Sofia Portanet & Chilly Gonzales
(ms) Für gute Veröffentlichungsstrategien habe ich eine Schwäche. Denn ich bin immer wieder ziemlich überrascht, wie viele Lieder einzelne Bands oder MusikerInnen weit vor Release raushauen. Wo bleibt der Zauber der Überraschung? Wo bleibt die Neugier, ein Album als komplettes Kunstwerk zu entdecken, wenn ich Monate vorher schon die Hälfte der Lieder kenne?! Ob sich Sofia Portanet das auch dachte, weiß ich nicht. Dieses Jahr soll es ein neues Album geben, Zeitpunkt und Name unbekannt. Sehr gut. Bislang gibt es auch nur einen neuen Song zu hören. Auch sehr gut.
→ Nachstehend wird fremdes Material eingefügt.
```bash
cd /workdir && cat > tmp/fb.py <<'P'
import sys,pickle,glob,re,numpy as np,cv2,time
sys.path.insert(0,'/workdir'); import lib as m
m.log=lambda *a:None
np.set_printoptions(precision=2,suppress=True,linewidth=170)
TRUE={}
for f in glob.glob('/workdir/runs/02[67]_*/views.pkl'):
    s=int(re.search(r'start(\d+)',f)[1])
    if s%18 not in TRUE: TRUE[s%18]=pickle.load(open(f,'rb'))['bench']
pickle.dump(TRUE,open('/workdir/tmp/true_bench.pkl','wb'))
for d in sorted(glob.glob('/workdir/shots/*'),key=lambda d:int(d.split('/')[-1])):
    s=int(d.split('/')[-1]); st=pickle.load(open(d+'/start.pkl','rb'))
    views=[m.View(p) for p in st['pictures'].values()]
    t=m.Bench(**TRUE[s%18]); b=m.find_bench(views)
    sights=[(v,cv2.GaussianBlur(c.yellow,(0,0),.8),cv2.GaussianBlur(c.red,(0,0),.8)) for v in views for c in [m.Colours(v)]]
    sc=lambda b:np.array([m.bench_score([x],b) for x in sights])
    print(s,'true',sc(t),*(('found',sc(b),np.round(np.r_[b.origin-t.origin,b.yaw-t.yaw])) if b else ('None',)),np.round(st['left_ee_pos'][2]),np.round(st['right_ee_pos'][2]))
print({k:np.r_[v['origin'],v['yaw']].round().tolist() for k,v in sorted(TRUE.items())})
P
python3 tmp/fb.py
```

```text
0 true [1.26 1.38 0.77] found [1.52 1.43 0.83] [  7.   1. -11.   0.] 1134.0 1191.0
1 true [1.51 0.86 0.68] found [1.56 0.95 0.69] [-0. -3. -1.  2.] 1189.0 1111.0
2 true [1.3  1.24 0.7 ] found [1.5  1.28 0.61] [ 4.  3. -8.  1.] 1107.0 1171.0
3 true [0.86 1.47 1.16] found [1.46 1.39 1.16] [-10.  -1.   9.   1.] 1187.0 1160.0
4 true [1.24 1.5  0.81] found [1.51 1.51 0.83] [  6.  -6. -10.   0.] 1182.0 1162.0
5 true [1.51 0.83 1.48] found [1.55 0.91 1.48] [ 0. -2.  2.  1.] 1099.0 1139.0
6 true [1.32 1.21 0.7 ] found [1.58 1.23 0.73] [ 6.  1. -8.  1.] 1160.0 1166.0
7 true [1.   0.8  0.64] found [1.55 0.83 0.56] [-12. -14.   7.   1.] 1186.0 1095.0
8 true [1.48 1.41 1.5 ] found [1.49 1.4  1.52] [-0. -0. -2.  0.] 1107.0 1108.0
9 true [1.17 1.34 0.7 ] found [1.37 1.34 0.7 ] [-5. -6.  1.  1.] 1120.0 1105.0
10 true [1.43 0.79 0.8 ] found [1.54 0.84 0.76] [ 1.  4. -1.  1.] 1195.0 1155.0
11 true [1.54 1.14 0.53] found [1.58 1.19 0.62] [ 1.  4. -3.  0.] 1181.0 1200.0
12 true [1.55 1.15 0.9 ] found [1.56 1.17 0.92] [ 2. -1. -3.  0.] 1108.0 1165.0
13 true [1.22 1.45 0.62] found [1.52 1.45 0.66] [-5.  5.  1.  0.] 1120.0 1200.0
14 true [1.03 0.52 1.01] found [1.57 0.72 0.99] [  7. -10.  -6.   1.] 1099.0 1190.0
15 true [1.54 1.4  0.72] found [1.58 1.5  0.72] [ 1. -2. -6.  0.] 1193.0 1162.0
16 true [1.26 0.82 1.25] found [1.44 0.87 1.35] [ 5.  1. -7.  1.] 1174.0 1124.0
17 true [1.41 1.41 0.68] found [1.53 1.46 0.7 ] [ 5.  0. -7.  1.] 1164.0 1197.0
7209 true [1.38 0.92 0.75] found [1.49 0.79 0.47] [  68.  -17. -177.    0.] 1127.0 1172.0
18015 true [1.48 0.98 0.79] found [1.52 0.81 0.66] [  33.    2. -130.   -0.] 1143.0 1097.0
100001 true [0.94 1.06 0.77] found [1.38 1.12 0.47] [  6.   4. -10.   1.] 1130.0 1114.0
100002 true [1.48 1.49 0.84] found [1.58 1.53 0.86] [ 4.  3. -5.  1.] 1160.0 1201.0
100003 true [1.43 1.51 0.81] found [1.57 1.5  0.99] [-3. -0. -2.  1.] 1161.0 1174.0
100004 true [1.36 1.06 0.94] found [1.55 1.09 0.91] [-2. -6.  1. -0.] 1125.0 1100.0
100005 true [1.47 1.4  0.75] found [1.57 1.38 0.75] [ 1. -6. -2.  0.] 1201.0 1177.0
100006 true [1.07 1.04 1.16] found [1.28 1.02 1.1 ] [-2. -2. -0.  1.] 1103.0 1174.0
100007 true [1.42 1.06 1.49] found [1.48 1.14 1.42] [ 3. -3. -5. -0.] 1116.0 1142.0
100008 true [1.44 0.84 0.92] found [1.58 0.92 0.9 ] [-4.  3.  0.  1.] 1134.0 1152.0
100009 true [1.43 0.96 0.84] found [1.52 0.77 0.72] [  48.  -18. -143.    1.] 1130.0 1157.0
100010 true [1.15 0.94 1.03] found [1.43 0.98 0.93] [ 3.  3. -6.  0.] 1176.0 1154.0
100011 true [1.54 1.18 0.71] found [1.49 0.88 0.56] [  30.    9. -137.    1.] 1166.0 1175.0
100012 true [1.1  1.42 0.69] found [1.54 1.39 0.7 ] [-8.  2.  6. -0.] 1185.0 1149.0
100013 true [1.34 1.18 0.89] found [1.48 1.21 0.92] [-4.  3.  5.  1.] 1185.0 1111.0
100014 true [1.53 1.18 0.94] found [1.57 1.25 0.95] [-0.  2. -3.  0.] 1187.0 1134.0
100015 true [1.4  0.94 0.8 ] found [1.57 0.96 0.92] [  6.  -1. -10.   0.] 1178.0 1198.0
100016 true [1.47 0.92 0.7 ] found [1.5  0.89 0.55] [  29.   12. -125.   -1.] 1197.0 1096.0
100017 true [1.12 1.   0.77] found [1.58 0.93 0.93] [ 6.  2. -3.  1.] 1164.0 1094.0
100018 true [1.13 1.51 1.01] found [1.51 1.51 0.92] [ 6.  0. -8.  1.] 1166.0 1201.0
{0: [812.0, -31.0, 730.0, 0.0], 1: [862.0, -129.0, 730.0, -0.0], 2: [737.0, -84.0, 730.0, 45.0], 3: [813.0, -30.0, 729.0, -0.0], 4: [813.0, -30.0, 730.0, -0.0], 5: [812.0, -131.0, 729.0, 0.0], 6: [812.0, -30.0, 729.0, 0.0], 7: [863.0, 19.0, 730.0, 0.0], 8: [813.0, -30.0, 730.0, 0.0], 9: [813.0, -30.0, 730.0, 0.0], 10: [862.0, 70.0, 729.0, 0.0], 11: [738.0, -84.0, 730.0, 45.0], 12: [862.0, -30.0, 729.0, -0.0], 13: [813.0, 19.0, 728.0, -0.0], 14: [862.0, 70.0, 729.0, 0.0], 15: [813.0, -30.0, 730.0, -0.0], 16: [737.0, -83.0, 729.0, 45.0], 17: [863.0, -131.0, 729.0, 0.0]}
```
Bereits im November erschien Real Face und ich habe mich direkt verliebt. Zurecht, meines Erachtens. Und statt jetzt weiter Neues raus zu hauen, gibt es erstmal eine neue Version dieses Stücks. Zusammen mit dem wohl bekanntesten Pianisten der popkulutrellen Sphäre, Chilly Gonzales, hat sie in einem One Take das Lied mit Klavierbegleitung aufgenommen! Diese Reduzierung bringt den Kern des Stücks auf ein ganz neues, pures Level. Das ist super gelungen. Klar, das Original besticht durch sein sehr gutes poppiges Arrangement, diese Neubearbeitung zeigt das wahre Gesicht von Real Face, die Zerbrechlichkeit und das alles okay ist, wie wir sind.